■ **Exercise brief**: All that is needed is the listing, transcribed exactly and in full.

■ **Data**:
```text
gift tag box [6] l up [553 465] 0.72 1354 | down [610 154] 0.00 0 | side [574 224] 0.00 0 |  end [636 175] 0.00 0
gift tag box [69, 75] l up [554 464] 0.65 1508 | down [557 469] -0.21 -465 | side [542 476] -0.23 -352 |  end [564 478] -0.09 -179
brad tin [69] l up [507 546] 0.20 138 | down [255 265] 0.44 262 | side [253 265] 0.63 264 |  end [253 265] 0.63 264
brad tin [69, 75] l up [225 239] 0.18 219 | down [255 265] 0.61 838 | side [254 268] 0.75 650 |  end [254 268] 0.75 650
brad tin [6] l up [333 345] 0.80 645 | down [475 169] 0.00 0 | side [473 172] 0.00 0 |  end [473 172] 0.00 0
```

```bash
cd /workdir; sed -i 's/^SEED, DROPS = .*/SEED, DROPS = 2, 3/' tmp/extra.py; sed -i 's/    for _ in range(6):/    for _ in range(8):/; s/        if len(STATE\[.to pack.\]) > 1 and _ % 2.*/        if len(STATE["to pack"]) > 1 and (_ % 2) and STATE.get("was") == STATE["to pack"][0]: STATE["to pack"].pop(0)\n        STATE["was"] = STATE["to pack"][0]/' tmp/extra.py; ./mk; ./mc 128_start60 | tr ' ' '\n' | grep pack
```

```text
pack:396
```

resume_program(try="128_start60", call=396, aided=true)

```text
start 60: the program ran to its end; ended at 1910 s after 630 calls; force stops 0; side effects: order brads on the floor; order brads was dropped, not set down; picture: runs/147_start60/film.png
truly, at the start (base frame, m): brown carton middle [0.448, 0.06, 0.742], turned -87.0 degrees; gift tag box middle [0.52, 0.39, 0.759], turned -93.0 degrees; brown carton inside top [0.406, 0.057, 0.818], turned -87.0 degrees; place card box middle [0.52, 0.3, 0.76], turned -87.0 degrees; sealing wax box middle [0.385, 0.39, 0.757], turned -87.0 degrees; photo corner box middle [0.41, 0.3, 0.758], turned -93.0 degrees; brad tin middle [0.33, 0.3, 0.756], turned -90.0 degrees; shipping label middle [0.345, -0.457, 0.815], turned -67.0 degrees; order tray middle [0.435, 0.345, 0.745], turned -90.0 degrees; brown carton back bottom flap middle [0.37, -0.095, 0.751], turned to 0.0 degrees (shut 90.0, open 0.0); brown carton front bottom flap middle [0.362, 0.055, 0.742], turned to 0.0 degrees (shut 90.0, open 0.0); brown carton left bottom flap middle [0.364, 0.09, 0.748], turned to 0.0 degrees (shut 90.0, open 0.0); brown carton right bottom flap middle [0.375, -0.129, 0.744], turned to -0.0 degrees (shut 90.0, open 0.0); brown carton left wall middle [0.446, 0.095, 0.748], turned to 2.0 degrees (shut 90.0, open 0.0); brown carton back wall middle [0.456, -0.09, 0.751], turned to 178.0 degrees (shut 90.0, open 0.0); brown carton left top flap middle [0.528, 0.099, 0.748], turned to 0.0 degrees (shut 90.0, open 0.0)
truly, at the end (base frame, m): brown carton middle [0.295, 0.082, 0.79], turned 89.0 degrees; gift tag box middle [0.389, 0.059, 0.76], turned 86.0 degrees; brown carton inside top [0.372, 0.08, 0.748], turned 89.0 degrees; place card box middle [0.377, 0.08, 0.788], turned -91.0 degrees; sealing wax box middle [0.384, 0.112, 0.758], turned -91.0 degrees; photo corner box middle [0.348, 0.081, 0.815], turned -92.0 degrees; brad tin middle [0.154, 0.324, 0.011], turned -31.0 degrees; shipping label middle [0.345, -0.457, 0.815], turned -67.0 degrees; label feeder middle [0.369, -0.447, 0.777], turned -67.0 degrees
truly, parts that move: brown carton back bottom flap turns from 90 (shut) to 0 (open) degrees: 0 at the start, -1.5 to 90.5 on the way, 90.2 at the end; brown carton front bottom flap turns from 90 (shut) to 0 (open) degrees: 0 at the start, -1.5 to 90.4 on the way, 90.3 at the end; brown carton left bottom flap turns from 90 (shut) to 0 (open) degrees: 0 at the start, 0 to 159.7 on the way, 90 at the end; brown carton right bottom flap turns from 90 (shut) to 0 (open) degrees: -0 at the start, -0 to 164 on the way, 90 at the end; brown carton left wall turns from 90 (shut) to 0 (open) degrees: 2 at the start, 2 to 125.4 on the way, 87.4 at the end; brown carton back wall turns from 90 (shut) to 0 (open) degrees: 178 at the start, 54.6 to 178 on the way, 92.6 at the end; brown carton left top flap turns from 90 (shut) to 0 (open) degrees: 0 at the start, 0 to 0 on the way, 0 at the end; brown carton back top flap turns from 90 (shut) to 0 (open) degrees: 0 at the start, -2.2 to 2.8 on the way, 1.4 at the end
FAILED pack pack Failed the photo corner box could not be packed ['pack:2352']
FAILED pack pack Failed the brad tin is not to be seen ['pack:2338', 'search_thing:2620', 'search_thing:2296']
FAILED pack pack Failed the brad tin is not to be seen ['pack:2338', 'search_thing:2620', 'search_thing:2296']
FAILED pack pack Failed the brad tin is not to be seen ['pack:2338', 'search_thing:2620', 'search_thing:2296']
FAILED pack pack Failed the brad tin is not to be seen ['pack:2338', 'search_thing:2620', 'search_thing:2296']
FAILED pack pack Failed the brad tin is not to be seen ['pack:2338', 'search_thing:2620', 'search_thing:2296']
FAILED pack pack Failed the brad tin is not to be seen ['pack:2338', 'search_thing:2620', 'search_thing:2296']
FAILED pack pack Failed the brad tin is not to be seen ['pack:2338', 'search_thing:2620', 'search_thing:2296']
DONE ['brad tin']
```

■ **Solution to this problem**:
```text
gift tag box [6] l up [553 465] 0.72 1354 | down [610 154] 0.00 0 | side [574 224] 0.00 0 |  end [636 175] 0.00 0
gift tag box [69, 75] l up [554 464] 0.65 1508 | down [557 469] -0.21 -465 | side [542 476] -0.23 -352 |  end [564 478] -0.09 -179
brad tin [69] l up [507 546] 0.20 138 | down [255 265] 0.44 262 | side [253 265] 0.63 264 |  end [253 265] 0.63 264
brad tin [69, 75] l up [225 239] 0.18 219 | down [255 265] 0.61 838 | side [254 268] 0.75 650 |  end [254 268] 0.75 650
brad tin [6] l up [333 345] 0.80 645 | down [475 169] 0.00 0 | side [473 172] 0.00 0 |  end [473 172] 0.00 0
```

```bash
cd /workdir; sed -i 's/^SEED, DROPS = .*/SEED, DROPS = 2, 3/' tmp/extra.py; sed -i 's/    for _ in range(6):/    for _ in range(8):/; s/        if len(STATE\[.to pack.\]) > 1 and _ % 2.*/        if len(STATE["to pack"]) > 1 and (_ % 2) and STATE.get("was") == STATE["to pack"][0]: STATE["to pack"].pop(0)\n        STATE["was"] = STATE["to pack"][0]/' tmp/extra.py; ./mk; ./mc 128_start60 | tr ' ' '\n' | grep pack
```

```text
pack:396
```

resume_program(try="128_start60", call=396, aided=true)

```text
start 60: the program ran to its end; ended at 1910 s after 630 calls; force stops 0; side effects: order brads on the floor; order brads was dropped, not set down; picture: runs/147_start60/film.png
truly, at the start (base frame, m): brown carton middle [0.448, 0.06, 0.742], turned -87.0 degrees; gift tag box middle [0.52, 0.39, 0.759], turned -93.0 degrees; brown carton inside top [0.406, 0.057, 0.818], turned -87.0 degrees; place card box middle [0.52, 0.3, 0.76], turned -87.0 degrees; sealing wax box middle [0.385, 0.39, 0.757], turned -87.0 degrees; photo corner box middle [0.41, 0.3, 0.758], turned -93.0 degrees; brad tin middle [0.33, 0.3, 0.756], turned -90.0 degrees; shipping label middle [0.345, -0.457, 0.815], turned -67.0 degrees; order tray middle [0.435, 0.345, 0.745], turned -90.0 degrees; brown carton back bottom flap middle [0.37, -0.095, 0.751], turned to 0.0 degrees (shut 90.0, open 0.0); brown carton front bottom flap middle [0.362, 0.055, 0.742], turned to 0.0 degrees (shut 90.0, open 0.0); brown carton left bottom flap middle [0.364, 0.09, 0.748], turned to 0.0 degrees (shut 90.0, open 0.0); brown carton right bottom flap middle [0.375, -0.129, 0.744], turned to -0.0 degrees (shut 90.0, open 0.0); brown carton left wall middle [0.446, 0.095, 0.748], turned to 2.0 degrees (shut 90.0, open 0.0); brown carton back wall middle [0.456, -0.09, 0.751], turned to 178.0 degrees (shut 90.0, open 0.0); brown carton left top flap middle [0.528, 0.099, 0.748], turned to 0.0 degrees (shut 90.0, open 0.0)
truly, at the end (base frame, m): brown carton middle [0.295, 0.082, 0.79], turned 89.0 degrees; gift tag box middle [0.389, 0.059, 0.76], turned 86.0 degrees; brown carton inside top [0.372, 0.08, 0.748], turned 89.0 degrees; place card box middle [0.377, 0.08, 0.788], turned -91.0 degrees; sealing wax box middle [0.384, 0.112, 0.758], turned -91.0 degrees; photo corner box middle [0.348, 0.081, 0.815], turned -92.0 degrees; brad tin middle [0.154, 0.324, 0.011], turned -31.0 degrees; shipping label middle [0.345, -0.457, 0.815], turned -67.0 degrees; label feeder middle [0.369, -0.447, 0.777], turned -67.0 degrees
truly, parts that move: brown carton back bottom flap turns from 90 (shut) to 0 (open) degrees: 0 at the start, -1.5 to 90.5 on the way, 90.2 at the end; brown carton front bottom flap turns from 90 (shut) to 0 (open) degrees: 0 at the start, -1.5 to 90.4 on the way, 90.3 at the end; brown carton left bottom flap turns from 90 (shut) to 0 (open) degrees: 0 at the start, 0 to 159.7 on the way, 90 at the end; brown carton right bottom flap turns from 90 (shut) to 0 (open) degrees: -0 at the start, -0 to 164 on the way, 90 at the end; brown carton left wall turns from 90 (shut) to 0 (open) degrees: 2 at the start, 2 to 125.4 on the way, 87.4 at the end; brown carton back wall turns from 90 (shut) to 0 (open) degrees: 178 at the start, 54.6 to 178 on the way, 92.6 at the end; brown carton left top flap turns from 90 (shut) to 0 (open) degrees: 0 at the start, 0 to 0 on the way, 0 at the end; brown carton back top flap turns from 90 (shut) to 0 (open) degrees: 0 at the start, -2.2 to 2.8 on the way, 1.4 at the end
FAILED pack pack Failed the photo corner box could not be packed ['pack:2352']
FAILED pack pack Failed the brad tin is not to be seen ['pack:2338', 'search_thing:2620', 'search_thing:2296']
FAILED pack pack Failed the brad tin is not to be seen ['pack:2338', 'search_thing:2620', 'search_thing:2296']
FAILED pack pack Failed the brad tin is not to be seen ['pack:2338', 'search_thing:2620', 'search_thing:2296']
FAILED pack pack Failed the brad tin is not to be seen ['pack:2338', 'search_thing:2620', 'search_thing:2296']
FAILED pack pack Failed the brad tin is not to be seen ['pack:2338', 'search_thing:2620', 'search_thing:2296']
FAILED pack pack Failed the brad tin is not to be seen ['pack:2338', 'search_thing:2620', 'search_thing:2296']
FAILED pack pack Failed the brad tin is not to be seen ['pack:2338', 'search_thing:2620', 'search_thing:2296']
DONE ['brad tin']
```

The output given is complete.